Falsa Omozigosi

La falsa omozigosi (o dropout allelico) è l’errore diagnostico per cui un eterozigote viene refertato come omozigote, perché la tecnica usata “vede” un solo allele e non si accorge che il secondo è assente o non amplificabile. È la trappola classica nella ricerca di una delezione eterozigote (vedi Mutazioni).


Perché Succede: Sequenza vs Dosaggio

La PCR qualitativa e il sequenziamento Sanger leggono quale sequenza è presente, non quante copie ce ne sono:

  • In un eterozigote con un allele deleto, l’allele normale rimasto viene amplificato lo stesso → la PCR dà esito positivo/presente.
  • Il sequenziamento legge solo l’allele superstite → risultato apparentemente omozigote sano.

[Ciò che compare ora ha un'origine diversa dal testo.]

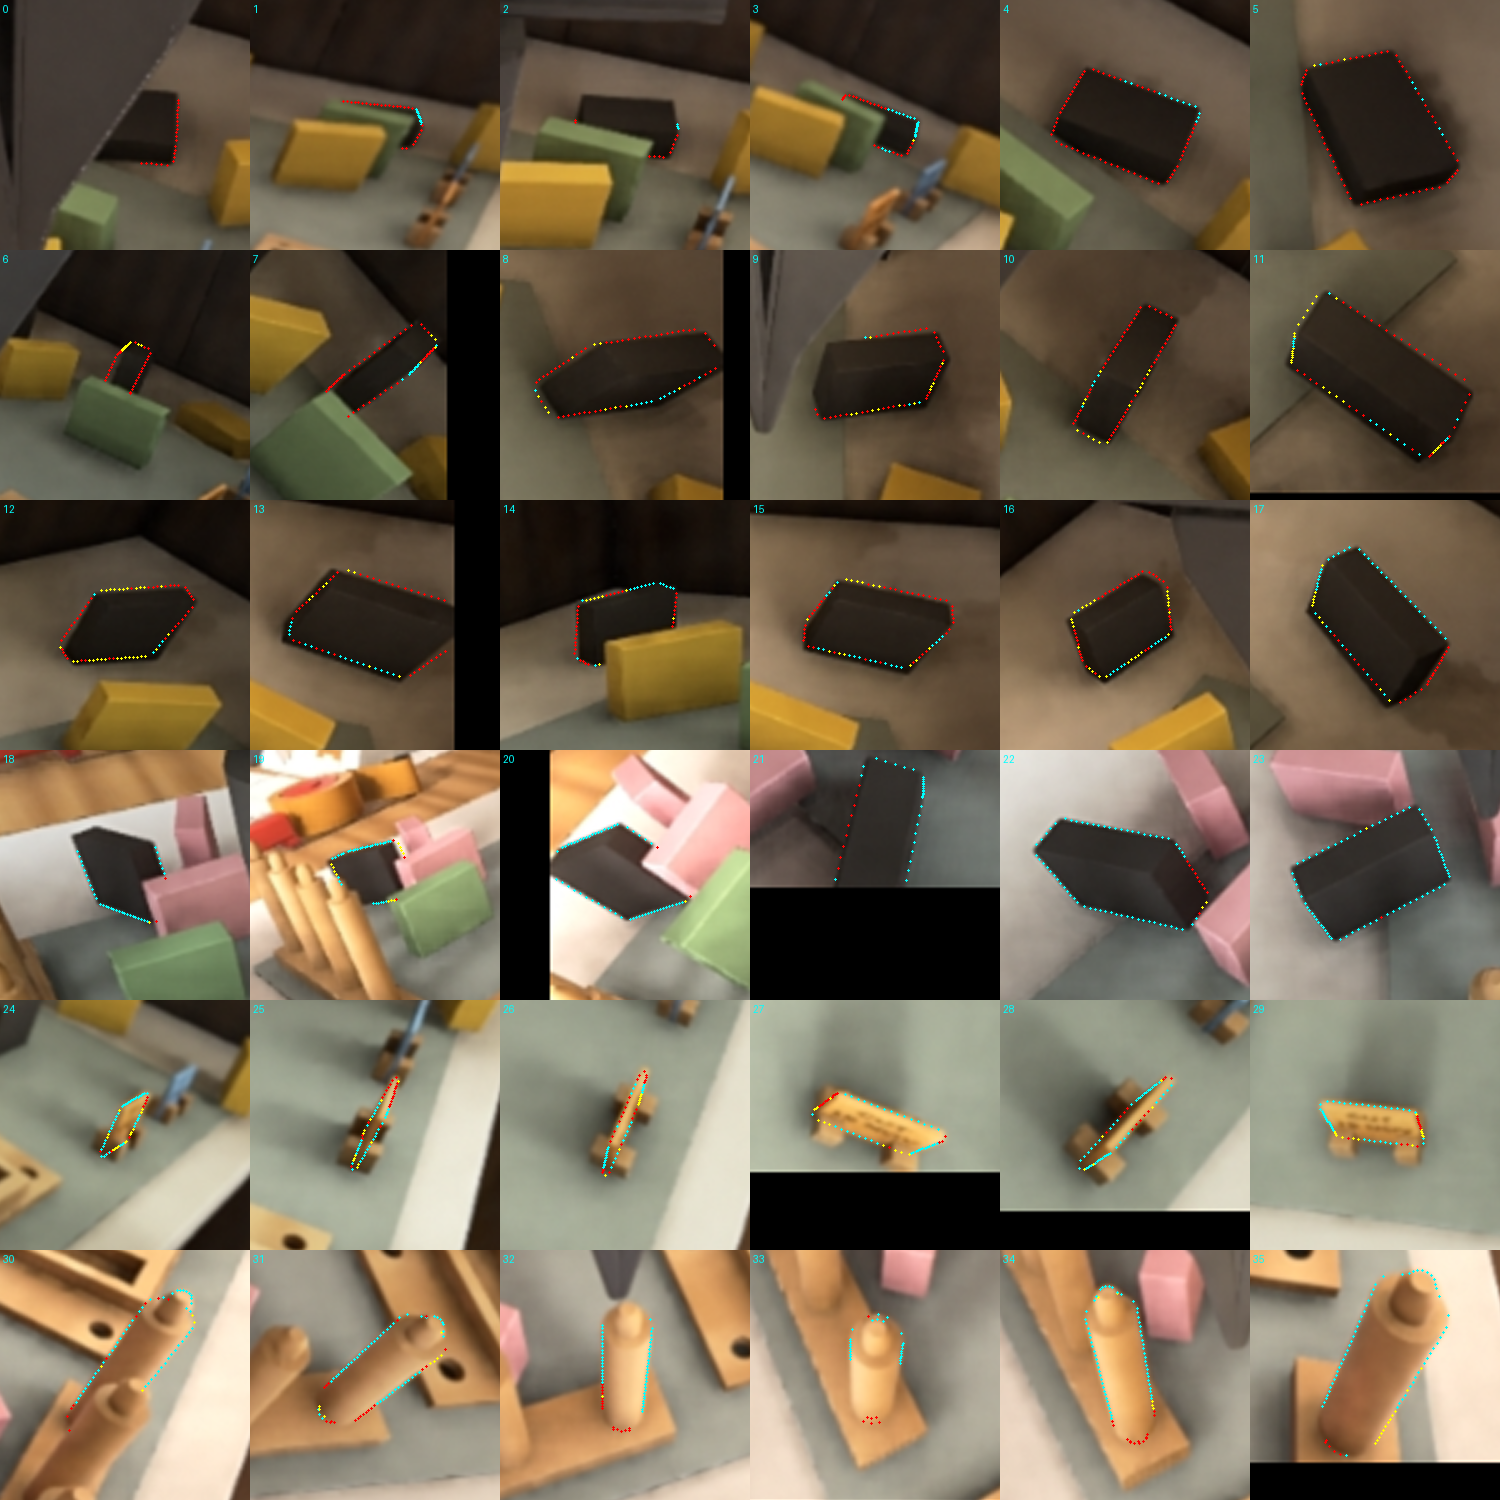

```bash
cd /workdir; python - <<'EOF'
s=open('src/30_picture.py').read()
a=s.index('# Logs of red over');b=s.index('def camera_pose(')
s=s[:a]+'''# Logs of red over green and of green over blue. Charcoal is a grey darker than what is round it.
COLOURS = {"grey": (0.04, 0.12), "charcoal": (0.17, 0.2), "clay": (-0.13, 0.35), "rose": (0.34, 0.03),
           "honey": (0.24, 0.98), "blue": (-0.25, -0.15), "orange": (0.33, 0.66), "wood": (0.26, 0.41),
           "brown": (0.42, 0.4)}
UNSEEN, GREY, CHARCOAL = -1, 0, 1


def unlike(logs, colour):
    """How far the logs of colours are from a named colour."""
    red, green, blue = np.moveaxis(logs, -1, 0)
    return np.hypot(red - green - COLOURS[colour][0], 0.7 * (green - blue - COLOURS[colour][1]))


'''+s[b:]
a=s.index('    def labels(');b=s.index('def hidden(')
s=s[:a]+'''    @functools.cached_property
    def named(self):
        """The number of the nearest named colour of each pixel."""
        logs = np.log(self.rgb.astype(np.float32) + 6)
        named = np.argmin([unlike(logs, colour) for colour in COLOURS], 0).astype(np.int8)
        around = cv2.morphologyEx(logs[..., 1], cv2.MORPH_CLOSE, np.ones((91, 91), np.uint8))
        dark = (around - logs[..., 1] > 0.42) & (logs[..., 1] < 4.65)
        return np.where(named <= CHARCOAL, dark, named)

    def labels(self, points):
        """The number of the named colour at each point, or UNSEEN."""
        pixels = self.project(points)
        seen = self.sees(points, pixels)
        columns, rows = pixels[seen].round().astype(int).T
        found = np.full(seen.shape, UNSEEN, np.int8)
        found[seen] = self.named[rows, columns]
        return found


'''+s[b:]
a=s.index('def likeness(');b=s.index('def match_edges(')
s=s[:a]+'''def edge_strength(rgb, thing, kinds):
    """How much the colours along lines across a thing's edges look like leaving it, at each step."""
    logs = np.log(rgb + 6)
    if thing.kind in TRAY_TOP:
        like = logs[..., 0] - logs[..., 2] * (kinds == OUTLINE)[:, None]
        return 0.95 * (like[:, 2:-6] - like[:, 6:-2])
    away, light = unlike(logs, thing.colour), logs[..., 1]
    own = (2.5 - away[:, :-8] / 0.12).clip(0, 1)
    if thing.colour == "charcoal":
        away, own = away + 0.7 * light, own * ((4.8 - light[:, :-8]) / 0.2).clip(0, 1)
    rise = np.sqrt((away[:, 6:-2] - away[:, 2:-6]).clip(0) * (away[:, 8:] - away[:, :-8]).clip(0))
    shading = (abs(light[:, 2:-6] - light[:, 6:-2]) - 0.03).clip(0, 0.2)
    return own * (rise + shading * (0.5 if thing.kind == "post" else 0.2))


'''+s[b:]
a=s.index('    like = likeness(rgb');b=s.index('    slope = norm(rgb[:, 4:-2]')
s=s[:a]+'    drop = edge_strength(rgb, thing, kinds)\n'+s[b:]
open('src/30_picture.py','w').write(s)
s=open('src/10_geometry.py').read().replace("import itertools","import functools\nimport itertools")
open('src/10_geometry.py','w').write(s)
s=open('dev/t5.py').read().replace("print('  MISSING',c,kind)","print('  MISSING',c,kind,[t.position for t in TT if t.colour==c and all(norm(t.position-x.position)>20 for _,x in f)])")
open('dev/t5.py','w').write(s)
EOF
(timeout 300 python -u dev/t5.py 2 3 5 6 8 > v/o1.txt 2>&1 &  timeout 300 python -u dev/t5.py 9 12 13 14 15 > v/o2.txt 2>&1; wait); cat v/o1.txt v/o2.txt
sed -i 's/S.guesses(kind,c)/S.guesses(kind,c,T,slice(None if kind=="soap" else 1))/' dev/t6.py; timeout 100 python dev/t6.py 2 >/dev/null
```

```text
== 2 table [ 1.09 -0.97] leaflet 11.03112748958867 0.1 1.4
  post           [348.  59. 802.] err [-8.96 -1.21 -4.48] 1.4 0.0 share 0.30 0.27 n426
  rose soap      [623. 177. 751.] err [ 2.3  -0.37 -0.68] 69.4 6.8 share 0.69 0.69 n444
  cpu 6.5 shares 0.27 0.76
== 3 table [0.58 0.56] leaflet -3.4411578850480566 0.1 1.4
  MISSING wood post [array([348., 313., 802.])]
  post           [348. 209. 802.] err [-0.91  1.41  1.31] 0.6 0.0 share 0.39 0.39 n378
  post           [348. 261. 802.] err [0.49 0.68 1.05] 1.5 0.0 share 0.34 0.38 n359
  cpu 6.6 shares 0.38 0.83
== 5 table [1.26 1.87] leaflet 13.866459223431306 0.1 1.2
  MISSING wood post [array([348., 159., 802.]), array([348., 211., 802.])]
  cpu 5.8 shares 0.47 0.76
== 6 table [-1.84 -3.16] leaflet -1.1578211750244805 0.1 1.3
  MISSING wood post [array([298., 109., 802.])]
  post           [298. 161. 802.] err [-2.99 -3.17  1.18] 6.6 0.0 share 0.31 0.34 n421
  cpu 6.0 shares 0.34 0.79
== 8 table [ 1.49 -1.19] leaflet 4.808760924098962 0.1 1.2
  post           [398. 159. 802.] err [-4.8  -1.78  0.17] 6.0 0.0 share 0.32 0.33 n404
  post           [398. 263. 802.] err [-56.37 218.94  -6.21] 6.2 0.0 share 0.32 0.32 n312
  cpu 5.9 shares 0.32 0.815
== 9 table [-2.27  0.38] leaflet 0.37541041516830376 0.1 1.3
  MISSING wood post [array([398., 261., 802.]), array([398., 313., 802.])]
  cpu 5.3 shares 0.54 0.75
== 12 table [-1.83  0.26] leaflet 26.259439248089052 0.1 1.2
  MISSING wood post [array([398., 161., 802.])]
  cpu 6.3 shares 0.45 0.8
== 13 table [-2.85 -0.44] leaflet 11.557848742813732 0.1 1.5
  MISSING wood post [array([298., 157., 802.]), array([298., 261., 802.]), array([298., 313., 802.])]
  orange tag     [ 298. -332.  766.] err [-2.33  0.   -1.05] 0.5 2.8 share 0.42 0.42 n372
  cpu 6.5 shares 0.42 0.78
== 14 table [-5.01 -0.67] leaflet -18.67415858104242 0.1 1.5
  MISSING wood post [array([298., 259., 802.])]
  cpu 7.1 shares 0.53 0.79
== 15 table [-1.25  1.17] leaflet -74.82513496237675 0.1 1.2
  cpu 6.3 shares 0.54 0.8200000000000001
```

Il difetto non è dell’esecuzione, ma del tipo di informazione: presenza/sequenza non distinguono 1 copia da 2 copie. Per intercettare la delezione serve un metodo sensibile al dosaggio.


Come si Smaschera

Metodi che contano o misurano fisicamente le copie a un locus:

  • Ibridazione in situ Fluorescente (FISH): una delezione eterozigote dà un solo segnale invece di due (per delezioni grandi, dalla microdelezione al gene intero).
  • Southern Blot: la delezione altera dimensione/presenza della banda di restrizione.
  • MLPA, qPCR, array-CGH: quantificano il numero di copie e prendono anche delezioni più piccole.

Calibrazione: una delezione piccola (es. frameshift di pochi nucleotidi) è invisibile alla FISH e va cercata con sequenziamento/MLPA; una delezione grande è il bersaglio ideale dei metodi di dosaggio fisico.


Nota: l’X Inattivo Non C’entra

In una portatrice femmina, il fatto che l’allele deleto stia sull’X inattivo (corpo di Barr) non rende la delezione più difficile da rilevare: l’inattivazione è epigenetica (condensazione, metilazione) e non altera la sequenza del DNA. La delezione resta un’assenza fisica di sequenza, indipendente dallo stato attivo/inattivo del cromosoma.